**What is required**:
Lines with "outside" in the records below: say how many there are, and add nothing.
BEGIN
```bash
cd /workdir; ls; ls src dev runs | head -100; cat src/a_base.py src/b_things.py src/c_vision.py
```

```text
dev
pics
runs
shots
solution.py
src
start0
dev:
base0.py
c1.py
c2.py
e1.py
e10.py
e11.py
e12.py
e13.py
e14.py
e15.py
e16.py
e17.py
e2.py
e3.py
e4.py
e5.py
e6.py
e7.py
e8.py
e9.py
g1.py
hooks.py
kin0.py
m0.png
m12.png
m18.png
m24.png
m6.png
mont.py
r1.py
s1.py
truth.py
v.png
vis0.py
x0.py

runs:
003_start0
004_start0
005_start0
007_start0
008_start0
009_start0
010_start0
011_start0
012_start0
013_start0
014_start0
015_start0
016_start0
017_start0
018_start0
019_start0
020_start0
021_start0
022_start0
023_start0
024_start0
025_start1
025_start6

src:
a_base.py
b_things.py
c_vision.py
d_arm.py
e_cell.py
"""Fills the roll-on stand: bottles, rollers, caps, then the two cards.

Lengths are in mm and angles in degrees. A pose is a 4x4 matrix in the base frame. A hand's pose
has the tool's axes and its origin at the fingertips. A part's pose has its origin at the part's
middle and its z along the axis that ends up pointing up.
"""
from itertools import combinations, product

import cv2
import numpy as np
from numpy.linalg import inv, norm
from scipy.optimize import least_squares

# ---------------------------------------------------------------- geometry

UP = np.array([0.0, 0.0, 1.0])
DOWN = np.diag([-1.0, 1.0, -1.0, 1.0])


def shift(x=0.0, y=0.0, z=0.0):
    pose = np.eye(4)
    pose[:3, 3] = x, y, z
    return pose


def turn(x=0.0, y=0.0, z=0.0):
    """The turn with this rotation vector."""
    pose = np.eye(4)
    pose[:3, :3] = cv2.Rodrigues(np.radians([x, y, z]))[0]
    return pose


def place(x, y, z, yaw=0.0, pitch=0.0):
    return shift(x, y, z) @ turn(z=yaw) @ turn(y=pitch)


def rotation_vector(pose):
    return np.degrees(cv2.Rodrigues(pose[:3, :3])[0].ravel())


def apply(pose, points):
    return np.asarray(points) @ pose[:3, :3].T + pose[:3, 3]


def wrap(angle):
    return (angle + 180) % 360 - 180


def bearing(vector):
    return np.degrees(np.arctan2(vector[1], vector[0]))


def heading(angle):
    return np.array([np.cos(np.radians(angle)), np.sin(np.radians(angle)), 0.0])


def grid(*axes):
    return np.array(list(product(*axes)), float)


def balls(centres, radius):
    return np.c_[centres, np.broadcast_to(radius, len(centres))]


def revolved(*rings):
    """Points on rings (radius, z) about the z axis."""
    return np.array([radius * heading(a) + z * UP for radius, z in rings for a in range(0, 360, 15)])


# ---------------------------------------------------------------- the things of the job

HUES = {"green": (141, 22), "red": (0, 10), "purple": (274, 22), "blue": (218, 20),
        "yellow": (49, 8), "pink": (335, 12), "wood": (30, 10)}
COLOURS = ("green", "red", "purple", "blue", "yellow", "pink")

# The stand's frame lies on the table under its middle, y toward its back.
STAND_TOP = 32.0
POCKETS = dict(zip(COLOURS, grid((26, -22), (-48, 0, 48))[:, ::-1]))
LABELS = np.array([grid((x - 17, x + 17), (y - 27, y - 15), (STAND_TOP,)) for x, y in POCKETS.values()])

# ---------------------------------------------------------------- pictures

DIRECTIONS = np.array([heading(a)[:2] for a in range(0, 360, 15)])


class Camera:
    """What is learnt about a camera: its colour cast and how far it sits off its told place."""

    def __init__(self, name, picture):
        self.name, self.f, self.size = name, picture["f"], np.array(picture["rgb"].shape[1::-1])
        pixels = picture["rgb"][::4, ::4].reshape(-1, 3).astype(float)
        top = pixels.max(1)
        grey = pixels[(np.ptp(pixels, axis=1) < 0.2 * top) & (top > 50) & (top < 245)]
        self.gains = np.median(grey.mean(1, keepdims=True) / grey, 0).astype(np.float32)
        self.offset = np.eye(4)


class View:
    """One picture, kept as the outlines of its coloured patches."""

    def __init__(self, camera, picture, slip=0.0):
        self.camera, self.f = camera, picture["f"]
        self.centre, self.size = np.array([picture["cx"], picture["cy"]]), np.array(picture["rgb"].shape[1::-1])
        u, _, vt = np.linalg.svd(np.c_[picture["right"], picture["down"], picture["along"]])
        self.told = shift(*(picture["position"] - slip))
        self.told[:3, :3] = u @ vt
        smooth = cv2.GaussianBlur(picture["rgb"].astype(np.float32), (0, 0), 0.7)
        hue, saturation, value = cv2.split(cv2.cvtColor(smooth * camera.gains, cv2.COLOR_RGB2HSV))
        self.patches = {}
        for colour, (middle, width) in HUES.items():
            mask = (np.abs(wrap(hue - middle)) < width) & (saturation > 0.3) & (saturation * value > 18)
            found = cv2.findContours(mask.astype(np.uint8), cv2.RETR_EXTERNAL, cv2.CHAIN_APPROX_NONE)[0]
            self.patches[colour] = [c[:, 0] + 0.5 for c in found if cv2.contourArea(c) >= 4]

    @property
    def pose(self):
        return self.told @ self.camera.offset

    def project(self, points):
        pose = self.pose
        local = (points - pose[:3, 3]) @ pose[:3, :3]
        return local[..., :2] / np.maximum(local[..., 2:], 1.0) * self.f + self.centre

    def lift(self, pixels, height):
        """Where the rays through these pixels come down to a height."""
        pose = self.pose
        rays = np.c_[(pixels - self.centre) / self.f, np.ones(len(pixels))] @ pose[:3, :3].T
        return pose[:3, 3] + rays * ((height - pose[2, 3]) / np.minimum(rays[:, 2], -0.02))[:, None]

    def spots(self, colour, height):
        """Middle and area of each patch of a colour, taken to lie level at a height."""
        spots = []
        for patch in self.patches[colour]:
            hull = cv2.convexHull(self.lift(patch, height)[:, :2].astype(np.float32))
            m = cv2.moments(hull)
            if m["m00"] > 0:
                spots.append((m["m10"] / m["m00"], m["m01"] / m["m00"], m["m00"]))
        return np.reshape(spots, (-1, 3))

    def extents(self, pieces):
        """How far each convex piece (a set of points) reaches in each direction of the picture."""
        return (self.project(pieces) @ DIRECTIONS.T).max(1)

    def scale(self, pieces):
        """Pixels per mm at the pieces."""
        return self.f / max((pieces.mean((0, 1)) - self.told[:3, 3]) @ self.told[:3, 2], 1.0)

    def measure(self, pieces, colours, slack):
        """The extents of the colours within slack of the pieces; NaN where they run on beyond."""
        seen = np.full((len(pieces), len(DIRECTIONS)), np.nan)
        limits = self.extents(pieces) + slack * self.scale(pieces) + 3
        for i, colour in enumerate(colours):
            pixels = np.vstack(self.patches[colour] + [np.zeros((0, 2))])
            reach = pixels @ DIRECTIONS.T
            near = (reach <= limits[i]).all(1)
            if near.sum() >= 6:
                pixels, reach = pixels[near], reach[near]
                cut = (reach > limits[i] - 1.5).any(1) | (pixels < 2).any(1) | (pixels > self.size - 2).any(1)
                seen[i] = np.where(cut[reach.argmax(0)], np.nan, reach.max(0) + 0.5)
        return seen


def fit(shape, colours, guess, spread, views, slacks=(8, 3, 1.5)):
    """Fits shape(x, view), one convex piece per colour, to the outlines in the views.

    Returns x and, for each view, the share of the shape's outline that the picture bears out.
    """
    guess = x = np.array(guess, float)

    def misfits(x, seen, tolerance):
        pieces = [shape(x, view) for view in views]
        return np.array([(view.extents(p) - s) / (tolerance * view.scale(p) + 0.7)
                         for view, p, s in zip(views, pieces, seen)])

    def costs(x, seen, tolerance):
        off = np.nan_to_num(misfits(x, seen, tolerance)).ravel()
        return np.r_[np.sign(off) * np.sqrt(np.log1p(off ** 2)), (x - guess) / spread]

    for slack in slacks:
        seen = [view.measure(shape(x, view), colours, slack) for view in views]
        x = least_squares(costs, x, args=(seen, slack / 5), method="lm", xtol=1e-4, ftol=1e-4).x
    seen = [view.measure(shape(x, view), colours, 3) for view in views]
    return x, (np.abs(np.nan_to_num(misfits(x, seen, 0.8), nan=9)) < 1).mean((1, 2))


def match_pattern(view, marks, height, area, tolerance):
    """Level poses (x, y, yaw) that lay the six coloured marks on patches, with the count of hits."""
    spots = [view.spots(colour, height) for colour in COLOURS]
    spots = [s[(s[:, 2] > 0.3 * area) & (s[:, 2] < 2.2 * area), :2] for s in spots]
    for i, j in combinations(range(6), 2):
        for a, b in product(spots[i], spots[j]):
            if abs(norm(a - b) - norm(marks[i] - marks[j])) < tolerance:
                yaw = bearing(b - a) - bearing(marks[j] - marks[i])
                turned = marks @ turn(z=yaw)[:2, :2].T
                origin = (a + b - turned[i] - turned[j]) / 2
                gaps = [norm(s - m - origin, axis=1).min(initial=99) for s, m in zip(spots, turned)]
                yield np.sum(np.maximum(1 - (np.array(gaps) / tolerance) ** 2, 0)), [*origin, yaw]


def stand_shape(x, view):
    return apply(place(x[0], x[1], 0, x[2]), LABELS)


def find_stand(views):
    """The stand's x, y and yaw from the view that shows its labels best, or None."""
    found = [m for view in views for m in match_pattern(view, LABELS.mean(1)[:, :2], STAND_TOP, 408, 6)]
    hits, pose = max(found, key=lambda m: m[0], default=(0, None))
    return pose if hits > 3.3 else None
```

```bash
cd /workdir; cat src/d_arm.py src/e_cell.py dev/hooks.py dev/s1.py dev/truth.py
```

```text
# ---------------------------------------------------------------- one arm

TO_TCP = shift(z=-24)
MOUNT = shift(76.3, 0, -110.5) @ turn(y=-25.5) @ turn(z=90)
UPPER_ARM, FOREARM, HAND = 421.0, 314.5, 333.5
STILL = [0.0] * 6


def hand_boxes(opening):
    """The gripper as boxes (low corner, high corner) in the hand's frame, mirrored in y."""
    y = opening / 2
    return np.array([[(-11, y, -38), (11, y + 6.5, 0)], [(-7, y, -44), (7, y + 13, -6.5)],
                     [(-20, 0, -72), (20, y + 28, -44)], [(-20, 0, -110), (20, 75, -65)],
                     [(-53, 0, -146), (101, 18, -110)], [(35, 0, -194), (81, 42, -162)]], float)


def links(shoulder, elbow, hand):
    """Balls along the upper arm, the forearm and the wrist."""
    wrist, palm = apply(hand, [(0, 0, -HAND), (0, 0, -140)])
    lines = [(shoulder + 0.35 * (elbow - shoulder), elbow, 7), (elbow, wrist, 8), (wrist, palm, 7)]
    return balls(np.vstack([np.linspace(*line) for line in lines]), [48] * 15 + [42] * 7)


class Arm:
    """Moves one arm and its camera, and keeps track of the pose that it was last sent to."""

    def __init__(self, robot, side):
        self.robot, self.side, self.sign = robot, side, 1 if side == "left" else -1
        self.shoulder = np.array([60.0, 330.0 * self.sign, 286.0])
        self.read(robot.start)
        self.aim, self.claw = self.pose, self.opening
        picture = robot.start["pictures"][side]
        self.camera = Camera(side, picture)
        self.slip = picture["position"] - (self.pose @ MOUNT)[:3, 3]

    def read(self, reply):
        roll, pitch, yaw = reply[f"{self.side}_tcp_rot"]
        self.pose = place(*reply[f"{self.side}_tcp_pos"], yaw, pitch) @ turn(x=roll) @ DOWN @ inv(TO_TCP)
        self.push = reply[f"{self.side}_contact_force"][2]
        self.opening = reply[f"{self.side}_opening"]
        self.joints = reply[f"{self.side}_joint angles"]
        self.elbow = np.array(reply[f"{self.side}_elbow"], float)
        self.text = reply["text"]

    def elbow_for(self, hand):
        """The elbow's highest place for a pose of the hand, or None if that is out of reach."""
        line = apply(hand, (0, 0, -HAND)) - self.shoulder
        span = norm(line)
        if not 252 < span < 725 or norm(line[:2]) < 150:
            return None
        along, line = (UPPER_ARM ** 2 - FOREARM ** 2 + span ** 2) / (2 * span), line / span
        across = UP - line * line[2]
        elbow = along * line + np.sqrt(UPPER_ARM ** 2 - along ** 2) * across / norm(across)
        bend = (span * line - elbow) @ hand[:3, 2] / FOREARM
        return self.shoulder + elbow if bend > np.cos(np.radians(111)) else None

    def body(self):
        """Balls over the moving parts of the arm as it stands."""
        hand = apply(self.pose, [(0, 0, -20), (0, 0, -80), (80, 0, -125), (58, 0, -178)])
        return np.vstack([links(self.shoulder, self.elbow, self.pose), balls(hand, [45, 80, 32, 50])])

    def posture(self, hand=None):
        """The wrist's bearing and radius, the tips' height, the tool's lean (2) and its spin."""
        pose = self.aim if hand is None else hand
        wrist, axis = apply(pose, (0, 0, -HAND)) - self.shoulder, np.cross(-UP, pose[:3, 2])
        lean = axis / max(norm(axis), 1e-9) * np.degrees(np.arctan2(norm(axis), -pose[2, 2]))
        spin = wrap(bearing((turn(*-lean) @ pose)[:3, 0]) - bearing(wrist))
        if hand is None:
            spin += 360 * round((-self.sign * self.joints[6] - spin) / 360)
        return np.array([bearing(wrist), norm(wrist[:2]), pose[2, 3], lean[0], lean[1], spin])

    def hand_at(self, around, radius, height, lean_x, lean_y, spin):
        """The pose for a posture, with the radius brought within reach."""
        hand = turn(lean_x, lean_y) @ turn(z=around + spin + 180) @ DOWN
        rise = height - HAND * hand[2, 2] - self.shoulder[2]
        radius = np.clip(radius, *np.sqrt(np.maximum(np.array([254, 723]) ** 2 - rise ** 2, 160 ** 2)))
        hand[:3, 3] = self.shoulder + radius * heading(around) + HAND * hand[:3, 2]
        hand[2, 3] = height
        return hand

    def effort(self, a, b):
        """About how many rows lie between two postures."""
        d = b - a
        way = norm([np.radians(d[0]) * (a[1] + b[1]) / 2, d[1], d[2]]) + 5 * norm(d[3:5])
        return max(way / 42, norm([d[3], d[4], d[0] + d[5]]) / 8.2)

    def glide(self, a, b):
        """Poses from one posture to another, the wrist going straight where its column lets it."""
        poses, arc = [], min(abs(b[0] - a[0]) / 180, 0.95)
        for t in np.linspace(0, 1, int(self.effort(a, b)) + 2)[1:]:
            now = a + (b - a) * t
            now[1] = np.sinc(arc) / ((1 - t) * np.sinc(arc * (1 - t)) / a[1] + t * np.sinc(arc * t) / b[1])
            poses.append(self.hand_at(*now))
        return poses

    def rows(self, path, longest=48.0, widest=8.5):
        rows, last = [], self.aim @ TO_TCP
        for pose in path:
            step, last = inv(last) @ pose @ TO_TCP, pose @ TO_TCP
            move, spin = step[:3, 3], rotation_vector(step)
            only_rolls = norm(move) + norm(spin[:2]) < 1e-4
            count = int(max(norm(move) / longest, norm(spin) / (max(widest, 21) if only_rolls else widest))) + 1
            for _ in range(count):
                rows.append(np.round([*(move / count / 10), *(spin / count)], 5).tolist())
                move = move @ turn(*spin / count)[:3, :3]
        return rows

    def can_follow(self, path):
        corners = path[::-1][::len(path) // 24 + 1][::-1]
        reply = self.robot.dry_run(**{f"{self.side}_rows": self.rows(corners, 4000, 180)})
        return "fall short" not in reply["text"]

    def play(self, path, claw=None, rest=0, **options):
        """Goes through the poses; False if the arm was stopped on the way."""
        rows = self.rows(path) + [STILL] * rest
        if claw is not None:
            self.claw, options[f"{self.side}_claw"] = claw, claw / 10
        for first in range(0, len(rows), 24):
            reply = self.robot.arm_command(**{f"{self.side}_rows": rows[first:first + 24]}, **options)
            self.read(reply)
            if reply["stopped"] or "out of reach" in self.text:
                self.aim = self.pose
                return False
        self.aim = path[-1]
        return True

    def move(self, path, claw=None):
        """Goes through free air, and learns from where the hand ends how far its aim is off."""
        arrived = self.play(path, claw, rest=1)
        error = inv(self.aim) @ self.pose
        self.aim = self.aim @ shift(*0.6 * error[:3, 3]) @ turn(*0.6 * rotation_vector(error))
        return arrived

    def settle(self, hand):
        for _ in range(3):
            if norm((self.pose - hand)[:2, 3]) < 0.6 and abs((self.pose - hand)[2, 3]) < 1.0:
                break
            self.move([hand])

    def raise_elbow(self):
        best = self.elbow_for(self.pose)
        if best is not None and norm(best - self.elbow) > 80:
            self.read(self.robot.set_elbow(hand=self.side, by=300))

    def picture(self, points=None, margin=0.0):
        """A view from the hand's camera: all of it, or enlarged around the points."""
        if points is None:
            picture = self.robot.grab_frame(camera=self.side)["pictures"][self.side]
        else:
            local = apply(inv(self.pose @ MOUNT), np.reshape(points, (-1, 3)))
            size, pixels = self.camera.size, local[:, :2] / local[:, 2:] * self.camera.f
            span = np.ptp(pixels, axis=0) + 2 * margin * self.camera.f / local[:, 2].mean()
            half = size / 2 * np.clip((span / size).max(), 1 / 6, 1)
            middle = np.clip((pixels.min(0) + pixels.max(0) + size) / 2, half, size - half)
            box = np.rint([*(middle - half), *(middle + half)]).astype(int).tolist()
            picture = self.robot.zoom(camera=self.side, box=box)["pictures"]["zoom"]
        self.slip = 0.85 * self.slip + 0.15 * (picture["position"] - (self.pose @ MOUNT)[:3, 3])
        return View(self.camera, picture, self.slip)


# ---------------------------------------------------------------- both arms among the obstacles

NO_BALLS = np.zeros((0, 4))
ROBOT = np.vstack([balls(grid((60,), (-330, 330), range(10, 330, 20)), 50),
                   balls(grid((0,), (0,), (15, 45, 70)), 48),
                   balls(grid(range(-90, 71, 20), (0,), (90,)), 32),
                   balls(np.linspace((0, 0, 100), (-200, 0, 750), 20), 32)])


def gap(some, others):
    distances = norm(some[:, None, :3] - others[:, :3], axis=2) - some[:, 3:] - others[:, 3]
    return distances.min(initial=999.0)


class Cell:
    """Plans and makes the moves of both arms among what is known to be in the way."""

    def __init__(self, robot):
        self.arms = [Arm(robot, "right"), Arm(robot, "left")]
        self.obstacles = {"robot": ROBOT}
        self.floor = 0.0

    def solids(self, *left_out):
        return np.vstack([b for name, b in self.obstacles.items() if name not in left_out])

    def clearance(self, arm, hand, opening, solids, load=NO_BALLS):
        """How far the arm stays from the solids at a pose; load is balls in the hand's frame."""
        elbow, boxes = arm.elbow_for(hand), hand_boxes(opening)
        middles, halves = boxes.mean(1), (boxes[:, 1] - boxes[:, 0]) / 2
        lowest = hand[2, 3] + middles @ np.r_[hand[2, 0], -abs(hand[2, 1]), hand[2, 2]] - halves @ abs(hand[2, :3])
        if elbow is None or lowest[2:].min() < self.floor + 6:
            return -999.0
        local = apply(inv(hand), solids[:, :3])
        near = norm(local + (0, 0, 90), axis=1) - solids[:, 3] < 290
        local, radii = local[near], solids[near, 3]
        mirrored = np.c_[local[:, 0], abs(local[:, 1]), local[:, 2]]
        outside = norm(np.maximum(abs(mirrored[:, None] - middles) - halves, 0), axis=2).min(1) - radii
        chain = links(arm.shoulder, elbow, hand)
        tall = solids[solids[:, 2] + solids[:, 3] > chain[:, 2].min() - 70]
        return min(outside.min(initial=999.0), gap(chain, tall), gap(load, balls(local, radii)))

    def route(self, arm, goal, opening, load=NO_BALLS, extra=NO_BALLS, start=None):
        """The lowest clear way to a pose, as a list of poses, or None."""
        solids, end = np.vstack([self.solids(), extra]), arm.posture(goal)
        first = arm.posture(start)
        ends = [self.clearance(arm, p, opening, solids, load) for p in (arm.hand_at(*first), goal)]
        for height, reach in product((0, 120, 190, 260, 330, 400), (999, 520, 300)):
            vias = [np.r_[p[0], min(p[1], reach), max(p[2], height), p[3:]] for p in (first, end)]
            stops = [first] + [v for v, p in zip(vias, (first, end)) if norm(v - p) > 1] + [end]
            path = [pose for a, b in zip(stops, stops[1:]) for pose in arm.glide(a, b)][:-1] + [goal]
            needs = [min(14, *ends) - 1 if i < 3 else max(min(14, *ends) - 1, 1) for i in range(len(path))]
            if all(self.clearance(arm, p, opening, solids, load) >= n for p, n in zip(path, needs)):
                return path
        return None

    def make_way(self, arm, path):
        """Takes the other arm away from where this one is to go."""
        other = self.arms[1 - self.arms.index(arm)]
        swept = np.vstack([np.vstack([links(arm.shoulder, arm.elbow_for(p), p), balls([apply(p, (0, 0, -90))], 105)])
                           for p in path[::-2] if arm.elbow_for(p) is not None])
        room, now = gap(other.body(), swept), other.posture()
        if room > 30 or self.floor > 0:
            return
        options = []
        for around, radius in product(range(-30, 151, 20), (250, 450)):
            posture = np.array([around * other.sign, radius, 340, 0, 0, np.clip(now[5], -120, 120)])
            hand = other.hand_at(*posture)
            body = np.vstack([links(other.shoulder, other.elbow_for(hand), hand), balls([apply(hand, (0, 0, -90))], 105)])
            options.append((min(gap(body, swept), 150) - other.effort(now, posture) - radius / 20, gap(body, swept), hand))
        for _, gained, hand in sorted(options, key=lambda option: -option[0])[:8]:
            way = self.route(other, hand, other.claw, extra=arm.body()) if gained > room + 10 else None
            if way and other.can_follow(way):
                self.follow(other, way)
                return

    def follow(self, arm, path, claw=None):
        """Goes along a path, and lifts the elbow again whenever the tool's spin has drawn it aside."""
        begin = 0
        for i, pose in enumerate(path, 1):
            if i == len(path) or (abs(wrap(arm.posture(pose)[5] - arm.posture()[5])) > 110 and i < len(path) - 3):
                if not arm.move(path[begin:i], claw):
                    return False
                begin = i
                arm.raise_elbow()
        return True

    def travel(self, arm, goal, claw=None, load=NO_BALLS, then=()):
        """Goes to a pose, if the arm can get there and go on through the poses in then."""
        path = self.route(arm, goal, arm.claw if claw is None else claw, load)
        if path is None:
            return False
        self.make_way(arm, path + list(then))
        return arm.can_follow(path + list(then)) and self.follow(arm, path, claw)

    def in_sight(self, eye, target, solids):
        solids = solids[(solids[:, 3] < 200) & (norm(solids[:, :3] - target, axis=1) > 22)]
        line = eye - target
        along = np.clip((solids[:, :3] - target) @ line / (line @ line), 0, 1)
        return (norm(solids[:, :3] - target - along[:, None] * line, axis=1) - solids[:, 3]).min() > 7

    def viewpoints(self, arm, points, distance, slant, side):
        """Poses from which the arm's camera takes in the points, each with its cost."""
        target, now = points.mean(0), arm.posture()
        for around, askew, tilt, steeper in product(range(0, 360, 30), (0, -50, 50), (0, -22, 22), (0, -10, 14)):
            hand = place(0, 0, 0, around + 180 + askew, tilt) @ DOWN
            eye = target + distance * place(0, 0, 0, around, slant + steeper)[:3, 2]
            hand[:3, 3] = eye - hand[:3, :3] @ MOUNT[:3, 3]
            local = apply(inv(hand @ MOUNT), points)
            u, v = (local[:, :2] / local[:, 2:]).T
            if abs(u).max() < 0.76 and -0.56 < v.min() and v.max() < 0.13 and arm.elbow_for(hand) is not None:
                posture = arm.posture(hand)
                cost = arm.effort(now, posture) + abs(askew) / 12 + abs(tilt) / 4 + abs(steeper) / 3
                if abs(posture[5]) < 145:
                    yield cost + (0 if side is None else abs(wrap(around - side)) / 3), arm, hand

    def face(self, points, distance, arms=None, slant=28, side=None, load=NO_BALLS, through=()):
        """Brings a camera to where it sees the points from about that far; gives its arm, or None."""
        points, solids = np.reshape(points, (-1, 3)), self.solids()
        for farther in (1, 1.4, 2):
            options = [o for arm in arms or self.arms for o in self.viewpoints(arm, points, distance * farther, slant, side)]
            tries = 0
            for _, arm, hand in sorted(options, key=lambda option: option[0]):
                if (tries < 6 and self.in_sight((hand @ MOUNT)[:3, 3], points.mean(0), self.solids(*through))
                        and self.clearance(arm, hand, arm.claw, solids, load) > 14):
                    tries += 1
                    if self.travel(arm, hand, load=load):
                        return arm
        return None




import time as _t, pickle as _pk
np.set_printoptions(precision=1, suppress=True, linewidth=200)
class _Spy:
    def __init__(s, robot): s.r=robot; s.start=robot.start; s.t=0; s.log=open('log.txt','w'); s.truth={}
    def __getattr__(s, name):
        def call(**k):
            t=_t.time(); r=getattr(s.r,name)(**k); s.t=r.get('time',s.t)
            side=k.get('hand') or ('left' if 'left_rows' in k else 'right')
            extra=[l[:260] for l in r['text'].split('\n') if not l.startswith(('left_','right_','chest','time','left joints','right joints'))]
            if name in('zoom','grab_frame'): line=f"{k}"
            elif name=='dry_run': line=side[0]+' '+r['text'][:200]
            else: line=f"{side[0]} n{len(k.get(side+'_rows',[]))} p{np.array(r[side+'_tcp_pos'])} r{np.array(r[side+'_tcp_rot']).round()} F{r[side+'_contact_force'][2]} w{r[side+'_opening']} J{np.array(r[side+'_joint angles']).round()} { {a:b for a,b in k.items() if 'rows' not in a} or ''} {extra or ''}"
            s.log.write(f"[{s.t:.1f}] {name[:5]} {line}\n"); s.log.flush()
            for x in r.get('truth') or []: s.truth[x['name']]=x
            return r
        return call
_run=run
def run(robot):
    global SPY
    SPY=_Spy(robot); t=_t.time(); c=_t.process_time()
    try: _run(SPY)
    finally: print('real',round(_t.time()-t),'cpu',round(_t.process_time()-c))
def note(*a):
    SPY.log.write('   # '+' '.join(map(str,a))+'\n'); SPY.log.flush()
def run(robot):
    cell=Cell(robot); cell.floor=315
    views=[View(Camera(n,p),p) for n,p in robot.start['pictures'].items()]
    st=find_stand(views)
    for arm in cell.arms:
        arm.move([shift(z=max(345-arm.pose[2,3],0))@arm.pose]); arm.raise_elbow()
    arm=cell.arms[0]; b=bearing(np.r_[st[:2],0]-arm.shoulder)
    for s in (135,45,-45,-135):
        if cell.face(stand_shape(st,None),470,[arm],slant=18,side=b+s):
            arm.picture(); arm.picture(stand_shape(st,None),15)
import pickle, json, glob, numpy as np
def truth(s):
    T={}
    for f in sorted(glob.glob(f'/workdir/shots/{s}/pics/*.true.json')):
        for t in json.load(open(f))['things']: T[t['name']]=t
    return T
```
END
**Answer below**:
2